Scene 2 presents the audience with a lesson in contrasts. Scene 1 depicts Antiochus as a lecherous tyrant with uncontrollable desires. He is suspicious of Pericles and fears that the young prince, armed with the knowledge of the king's perversity, might threaten his rule. As a direct result, the perverse king plans to have the young prince killed. But in scene 2, Pericles shows himself as a ruler of a very different sort. His concern is not about a threat to his own safety, but one to the well being of his people. He describes himself as no more than the top of a tree, which shades the roots by which it grows. His people are shown to be feeding and supporting him. In return, he gives them shade and protects them. Pericles generously trusts his kingdom to Helicanus without fear of a coup or rebellion. He is confident in his authority and the affection of his people, and believes his perch is sound and unshakable.

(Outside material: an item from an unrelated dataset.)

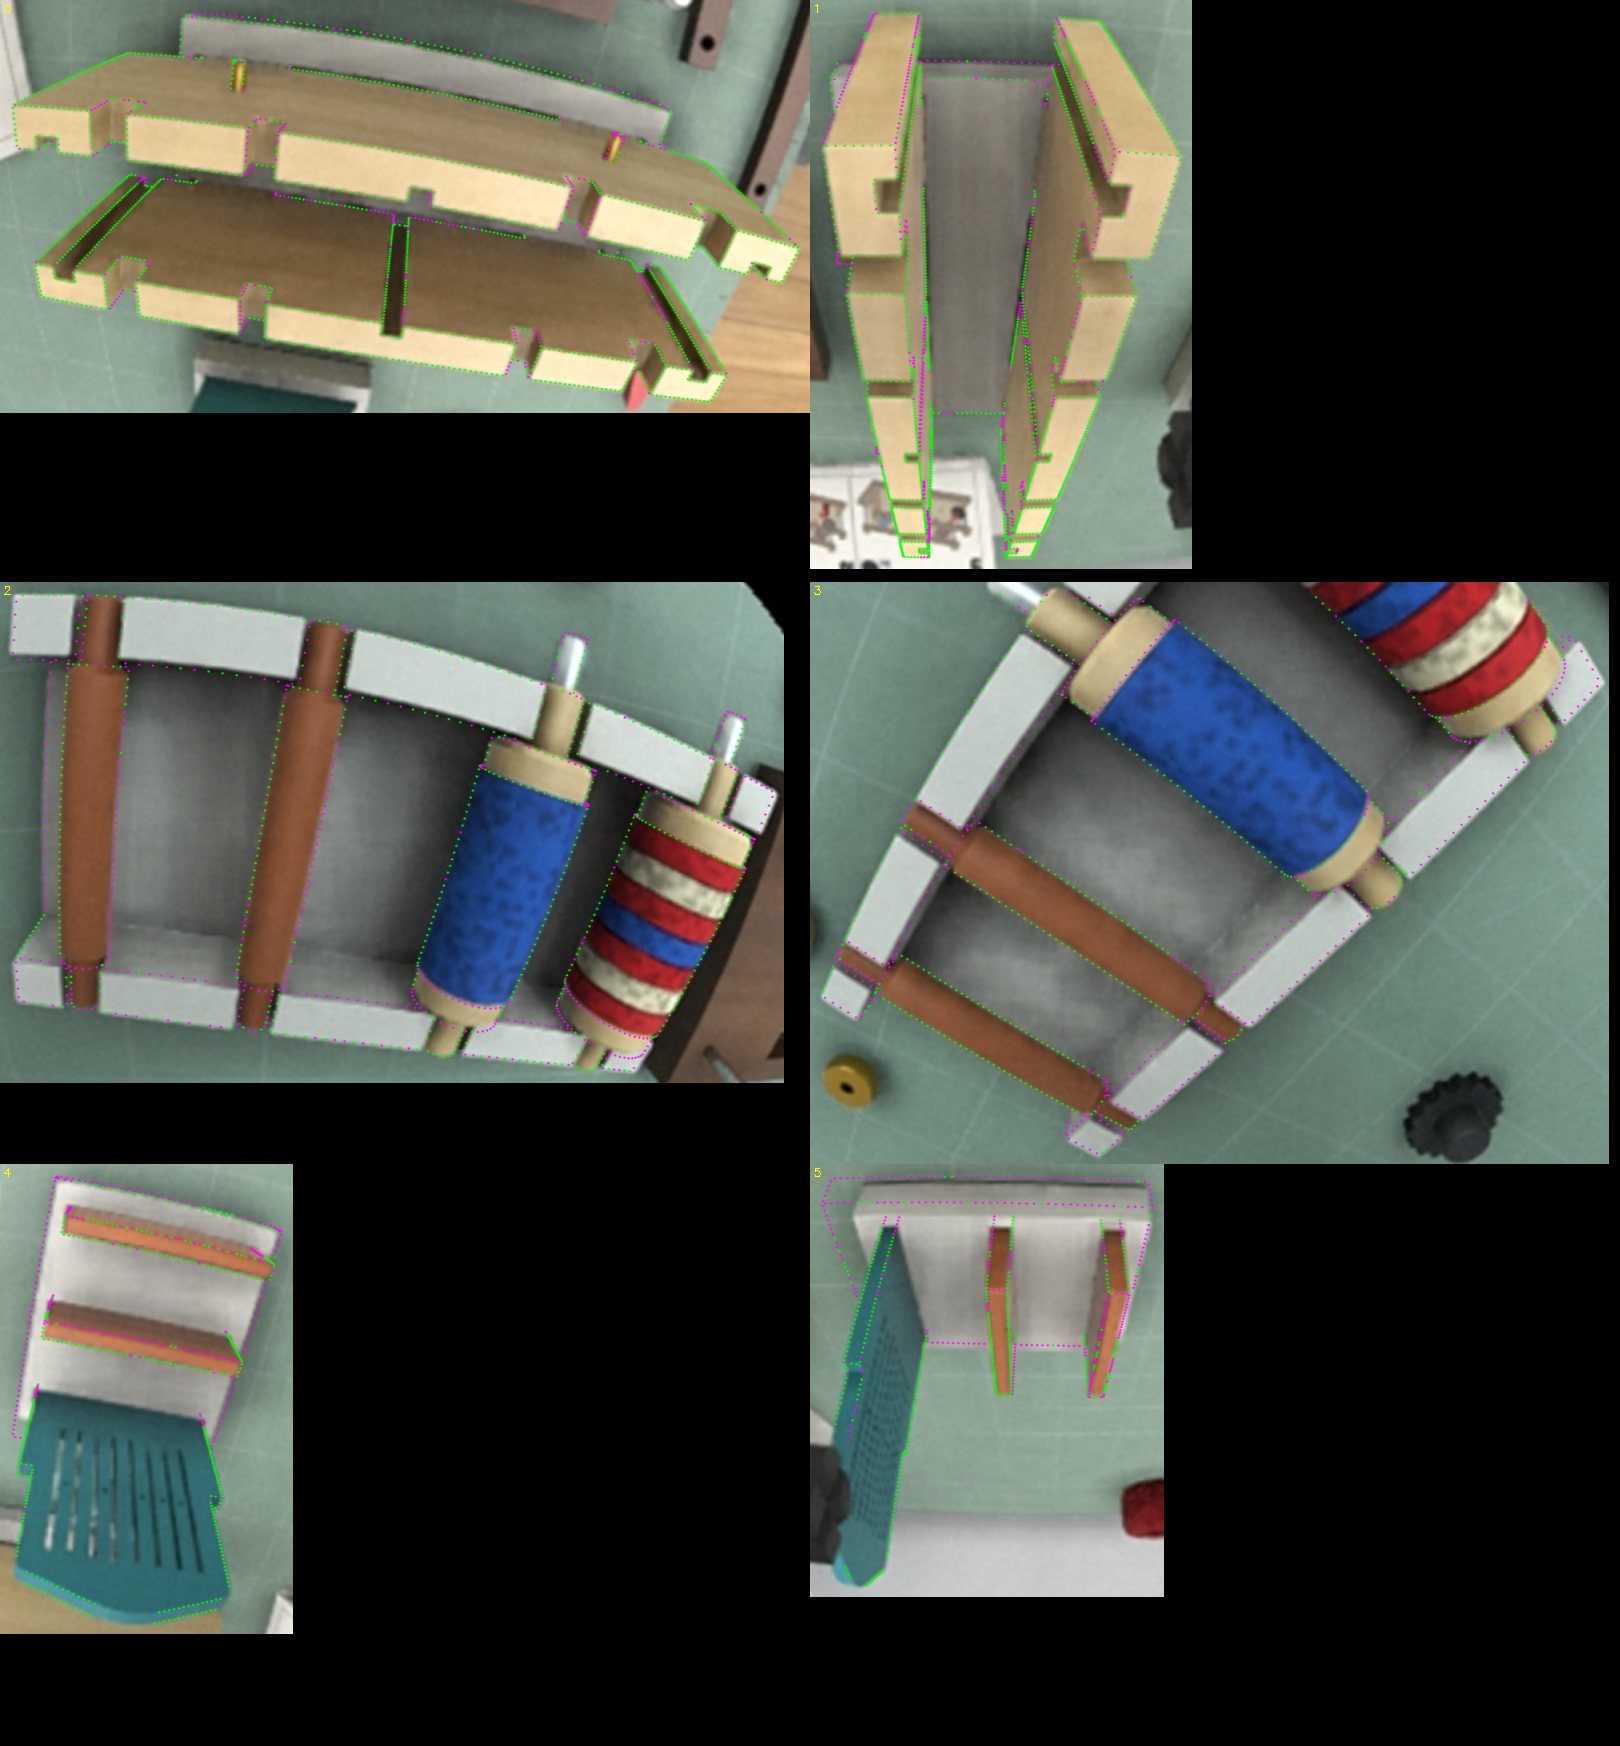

Some important passages in this scene reflect the thematic concern that a ruler must be good in order to truly rule. Pericles, in contrast to Antiochus, appears to be noble and wise. Helicanus makes the statement that flattery gives rise to sin in kings and that kings, being human, can go wrong. Shakespeare then has Pericles appreciating Helicanus for his true loyalty, which is far different from the flattery of Antiochus' advisers. Once again, Pericles is characterized as fair and wise, moderate and tempered--a true hero.